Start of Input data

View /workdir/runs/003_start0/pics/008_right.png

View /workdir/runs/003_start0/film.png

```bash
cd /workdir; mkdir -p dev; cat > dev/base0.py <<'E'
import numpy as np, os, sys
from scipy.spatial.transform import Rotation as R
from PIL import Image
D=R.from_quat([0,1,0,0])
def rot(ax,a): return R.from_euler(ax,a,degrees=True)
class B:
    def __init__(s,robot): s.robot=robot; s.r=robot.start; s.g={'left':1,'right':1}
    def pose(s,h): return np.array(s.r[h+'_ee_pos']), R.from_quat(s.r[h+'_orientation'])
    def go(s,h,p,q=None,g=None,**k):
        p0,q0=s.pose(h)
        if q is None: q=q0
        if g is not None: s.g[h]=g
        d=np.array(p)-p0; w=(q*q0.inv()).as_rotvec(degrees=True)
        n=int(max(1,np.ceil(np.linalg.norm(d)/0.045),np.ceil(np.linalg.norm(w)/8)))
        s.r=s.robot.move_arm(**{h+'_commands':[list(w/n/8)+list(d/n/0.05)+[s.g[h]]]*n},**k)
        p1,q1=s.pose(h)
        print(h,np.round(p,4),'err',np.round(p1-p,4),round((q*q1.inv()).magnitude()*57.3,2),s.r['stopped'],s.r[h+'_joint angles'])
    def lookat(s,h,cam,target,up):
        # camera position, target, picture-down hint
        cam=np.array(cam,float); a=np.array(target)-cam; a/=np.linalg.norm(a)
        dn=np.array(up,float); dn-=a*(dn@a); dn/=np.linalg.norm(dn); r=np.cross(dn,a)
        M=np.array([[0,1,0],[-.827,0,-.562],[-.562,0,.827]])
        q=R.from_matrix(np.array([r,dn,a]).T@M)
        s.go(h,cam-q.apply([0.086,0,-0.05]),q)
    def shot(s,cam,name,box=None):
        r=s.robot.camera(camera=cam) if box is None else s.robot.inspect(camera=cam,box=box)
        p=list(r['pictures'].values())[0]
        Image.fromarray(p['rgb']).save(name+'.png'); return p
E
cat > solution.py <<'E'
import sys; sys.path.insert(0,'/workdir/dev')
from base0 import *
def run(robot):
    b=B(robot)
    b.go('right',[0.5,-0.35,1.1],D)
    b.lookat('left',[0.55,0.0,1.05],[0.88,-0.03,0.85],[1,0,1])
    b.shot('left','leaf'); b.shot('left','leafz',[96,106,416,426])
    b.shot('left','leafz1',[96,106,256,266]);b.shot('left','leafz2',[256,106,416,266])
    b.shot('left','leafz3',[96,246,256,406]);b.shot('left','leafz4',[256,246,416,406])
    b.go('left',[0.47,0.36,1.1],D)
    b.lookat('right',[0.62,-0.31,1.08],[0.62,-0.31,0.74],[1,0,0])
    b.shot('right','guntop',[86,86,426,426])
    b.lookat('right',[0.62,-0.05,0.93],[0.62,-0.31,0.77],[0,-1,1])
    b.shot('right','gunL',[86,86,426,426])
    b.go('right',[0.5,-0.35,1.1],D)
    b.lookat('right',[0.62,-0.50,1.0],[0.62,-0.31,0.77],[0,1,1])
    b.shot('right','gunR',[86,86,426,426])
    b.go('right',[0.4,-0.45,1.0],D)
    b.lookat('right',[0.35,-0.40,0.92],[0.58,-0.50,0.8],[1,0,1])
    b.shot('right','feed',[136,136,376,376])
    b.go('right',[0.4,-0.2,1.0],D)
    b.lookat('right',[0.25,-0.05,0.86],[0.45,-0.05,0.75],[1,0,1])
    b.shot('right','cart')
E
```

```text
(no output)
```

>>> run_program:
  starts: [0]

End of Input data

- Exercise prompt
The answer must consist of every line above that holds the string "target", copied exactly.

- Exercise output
    def lookat(s,h,cam,target,up):
        # camera position, target, picture-down hint
        cam=np.array(cam,float); a=np.array(target)-cam; a/=np.linalg.norm(a)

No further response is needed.